On one hand, barely noting the winning pitcher’s accomplishment is understandable, in that the winning pitcher totaled just an inning-and-two-thirds of work (while Cisco got bupkes for his eight almost spotless innings). These days we scoff if anybody makes too much of pitcher wins.
On the other hand, Willard “Bill” “Hawk” Hunter won two games in one day! Most of us don’t win anything on any day. Maybe if the media had known no Met would do it again for nineteen years and then nothing like it would happen for another thirteen years after that, when John Franco saved a first game and won a second game versus the Pirates on July 30, 1996, and then there’d be nothing even like that by a Mets pitcher from 1996 through the first season of the third decade of the 21st century, when doubleheaders were never scheduled in advance; Banner Day was a gauzy memory; and if two games were reluctantly played in one day, they were allotted no more than seven innings apiece (with extra innings bastardized by a runner starting each half-frame on second base)…maybe if the media had known all that, Willard Hunter would have garnered headlines rather than agate type.
C’mon, people of 1964, get excited — Willard Hunter won two games in one day!

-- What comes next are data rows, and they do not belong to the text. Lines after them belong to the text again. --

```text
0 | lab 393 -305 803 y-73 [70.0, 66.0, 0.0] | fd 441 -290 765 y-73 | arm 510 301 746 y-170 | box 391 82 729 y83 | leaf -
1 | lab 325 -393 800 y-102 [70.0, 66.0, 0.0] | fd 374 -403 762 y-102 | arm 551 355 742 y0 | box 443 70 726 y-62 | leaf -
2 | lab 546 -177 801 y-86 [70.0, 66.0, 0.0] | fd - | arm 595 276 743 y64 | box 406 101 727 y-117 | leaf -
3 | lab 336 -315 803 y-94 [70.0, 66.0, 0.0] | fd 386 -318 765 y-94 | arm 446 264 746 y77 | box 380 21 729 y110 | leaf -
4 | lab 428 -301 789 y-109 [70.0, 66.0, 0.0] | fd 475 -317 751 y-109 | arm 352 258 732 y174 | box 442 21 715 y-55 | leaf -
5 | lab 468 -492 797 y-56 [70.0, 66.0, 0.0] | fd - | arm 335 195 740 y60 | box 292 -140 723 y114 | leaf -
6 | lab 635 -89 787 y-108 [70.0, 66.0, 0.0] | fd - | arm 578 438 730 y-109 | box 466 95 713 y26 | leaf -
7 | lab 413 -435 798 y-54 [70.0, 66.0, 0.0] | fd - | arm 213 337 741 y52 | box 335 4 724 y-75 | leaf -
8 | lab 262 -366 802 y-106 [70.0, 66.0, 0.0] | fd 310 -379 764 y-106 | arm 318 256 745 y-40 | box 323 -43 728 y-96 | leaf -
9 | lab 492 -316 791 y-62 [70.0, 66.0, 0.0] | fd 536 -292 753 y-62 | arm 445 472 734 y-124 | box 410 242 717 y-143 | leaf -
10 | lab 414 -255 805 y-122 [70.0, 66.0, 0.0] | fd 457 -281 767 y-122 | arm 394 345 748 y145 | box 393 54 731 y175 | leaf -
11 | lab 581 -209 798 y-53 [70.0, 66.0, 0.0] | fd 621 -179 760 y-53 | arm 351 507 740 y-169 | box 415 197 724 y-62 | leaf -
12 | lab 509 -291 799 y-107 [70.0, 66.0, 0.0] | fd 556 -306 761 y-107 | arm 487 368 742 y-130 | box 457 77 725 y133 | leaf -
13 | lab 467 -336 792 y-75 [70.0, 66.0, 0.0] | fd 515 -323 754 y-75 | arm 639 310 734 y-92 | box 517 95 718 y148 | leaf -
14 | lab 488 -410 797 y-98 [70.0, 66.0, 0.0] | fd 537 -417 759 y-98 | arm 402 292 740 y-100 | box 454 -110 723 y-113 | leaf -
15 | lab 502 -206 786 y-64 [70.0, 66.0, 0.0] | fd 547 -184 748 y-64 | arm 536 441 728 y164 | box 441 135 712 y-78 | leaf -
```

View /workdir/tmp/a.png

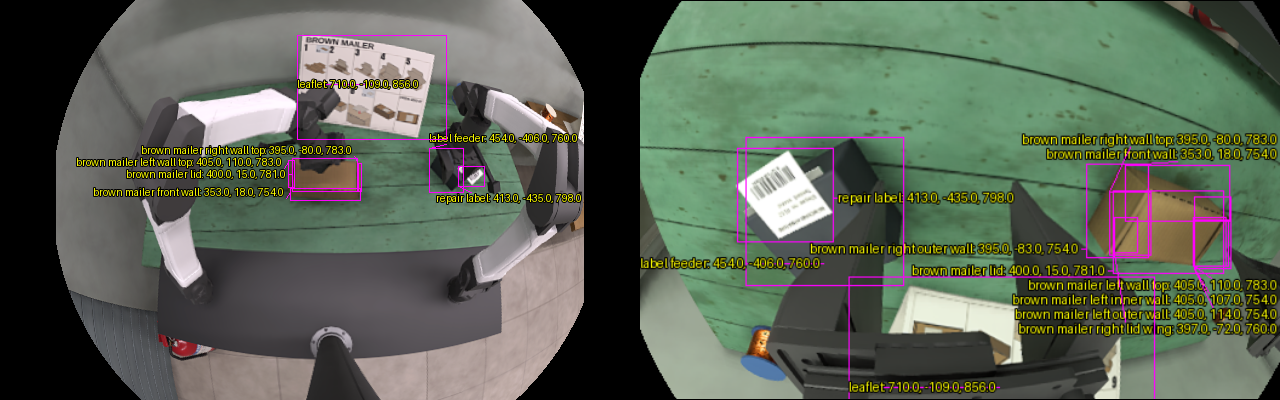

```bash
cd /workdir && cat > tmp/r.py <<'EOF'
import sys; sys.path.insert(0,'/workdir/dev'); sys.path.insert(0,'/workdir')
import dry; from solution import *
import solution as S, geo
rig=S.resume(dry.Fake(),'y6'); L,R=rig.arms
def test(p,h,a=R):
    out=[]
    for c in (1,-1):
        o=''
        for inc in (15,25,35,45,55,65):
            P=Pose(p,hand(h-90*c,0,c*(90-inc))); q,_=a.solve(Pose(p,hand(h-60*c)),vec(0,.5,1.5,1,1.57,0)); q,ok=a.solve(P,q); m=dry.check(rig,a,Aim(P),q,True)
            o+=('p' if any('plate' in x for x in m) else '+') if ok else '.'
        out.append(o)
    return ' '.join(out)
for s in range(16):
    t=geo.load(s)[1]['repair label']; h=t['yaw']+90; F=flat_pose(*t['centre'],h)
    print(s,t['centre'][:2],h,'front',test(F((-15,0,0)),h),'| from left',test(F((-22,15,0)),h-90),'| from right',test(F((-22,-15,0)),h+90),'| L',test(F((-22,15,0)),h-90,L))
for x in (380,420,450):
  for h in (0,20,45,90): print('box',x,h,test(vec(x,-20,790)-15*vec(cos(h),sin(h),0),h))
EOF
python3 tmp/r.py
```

Well, I’m excited in retrospect. Willard’s pair of W’s, which constituted half of his career total, leapt to mind a couple of nights ago when I learned the pitcher had passed away in early February at age 85. That unfortunate update to the all-time Mets mortality table is what caused me to try to learn a little more about a man who was apparently fine with you not knowing any more than his baseball record revealed. The obituary posted by the Omaha funeral home that handled his services mentioned his wife, his children, grandchildren and great-grandchildren, but nothing about baseball. Perhaps Hunter viewed those as his biggest wins, even if they were accumulated in a span longer than a single afternoon.
Beautiful tribute. Reminds you that even the fringest of major leaguers accomplished something noteworthy in their lives. RIP.
Now, regarding the Orosco doubleheader – I think I’ve mentioned before that those were the first two major league games I ever attended in person. A few other noteworthy things:
– First, as gloriously as the day ended, that’s how horribly it began. Walt Terrell started the first game, and the only four batters he faced produced three walks followed by a grand slam. (Remember, these were the first four major league AB’s I ever saw.)
– In the second game, Jose deLeon no-hit the Mets for 8-1/3 innings and got a no-decision. For the Mets, Mike Torrez pitched 10 shutout innings (imagine that today!) with the same result. It was all Jesse and Mookie.
– Finally, the winning banner that year was almost as clever as the 1963 winner. It highlighted the sad fact that in 1983, opponents’ half-innings tended to last a long, long time. It read simply, STRAWBERRY FIELDS FOREVER.
Very nice, thanks. I didn’t specifically remember That Sunday That Summer (Nat King Cole, 1963; Willard Hunter, 1964) but somehow when I saw Willard Hunter’s name here I did think of “Hawk” Hunter. I’m not sure if Red Foley ever made all that much of an impression on me, so I’m thinking Bob Murphy may have referred to him as “Hawk” from time to time. Such as on August 23, 1964. Most likely with the tone of admiration in his voice that he employed when a Met did something good,
69 MLB appearances, not too shabby at all. Thanks again.